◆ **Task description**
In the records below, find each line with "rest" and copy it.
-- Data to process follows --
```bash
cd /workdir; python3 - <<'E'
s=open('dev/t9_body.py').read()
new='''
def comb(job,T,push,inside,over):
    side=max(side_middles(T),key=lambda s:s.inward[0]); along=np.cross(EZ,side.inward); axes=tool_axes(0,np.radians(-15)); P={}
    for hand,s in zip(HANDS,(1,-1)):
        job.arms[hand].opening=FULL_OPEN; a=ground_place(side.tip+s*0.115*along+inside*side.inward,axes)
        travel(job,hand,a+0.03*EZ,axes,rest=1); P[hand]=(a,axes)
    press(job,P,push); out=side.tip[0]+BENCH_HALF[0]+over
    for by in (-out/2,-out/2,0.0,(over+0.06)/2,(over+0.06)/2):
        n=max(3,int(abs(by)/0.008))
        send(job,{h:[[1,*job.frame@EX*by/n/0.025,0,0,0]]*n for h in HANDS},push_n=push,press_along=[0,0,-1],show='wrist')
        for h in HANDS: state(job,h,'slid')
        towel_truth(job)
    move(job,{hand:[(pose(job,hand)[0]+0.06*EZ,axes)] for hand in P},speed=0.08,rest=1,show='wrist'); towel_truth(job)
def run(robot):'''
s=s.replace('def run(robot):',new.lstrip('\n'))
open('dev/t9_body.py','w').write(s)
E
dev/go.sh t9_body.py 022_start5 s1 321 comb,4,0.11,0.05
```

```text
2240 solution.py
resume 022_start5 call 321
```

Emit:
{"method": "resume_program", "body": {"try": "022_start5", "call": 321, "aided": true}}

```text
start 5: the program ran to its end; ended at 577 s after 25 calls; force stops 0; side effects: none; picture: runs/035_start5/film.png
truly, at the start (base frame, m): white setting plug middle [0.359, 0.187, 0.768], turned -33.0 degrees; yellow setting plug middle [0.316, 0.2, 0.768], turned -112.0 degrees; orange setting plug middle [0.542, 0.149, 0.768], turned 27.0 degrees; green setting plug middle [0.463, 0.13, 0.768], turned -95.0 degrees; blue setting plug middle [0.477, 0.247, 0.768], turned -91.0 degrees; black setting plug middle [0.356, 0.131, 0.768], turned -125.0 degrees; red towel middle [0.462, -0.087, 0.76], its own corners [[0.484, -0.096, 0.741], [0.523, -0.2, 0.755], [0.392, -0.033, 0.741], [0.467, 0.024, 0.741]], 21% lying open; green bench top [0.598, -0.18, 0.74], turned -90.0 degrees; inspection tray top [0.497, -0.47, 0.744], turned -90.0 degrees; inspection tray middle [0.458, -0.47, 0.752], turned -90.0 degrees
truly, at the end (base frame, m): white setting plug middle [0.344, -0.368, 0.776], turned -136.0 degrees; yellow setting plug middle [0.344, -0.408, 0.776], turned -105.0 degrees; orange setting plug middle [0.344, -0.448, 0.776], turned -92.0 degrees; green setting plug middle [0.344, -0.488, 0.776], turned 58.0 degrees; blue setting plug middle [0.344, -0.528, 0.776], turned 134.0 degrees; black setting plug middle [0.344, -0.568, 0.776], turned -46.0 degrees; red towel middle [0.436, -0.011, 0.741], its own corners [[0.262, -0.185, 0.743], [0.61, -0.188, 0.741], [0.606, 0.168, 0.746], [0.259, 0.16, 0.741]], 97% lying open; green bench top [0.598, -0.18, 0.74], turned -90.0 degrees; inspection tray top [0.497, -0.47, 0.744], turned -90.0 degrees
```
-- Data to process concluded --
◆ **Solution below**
        travel(job,hand,a+0.03*EZ,axes,rest=1); P[hand]=(a,axes)
    move(job,{hand:[(pose(job,hand)[0]+0.06*EZ,axes)] for hand in P},speed=0.08,rest=1,show='wrist'); towel_truth(job)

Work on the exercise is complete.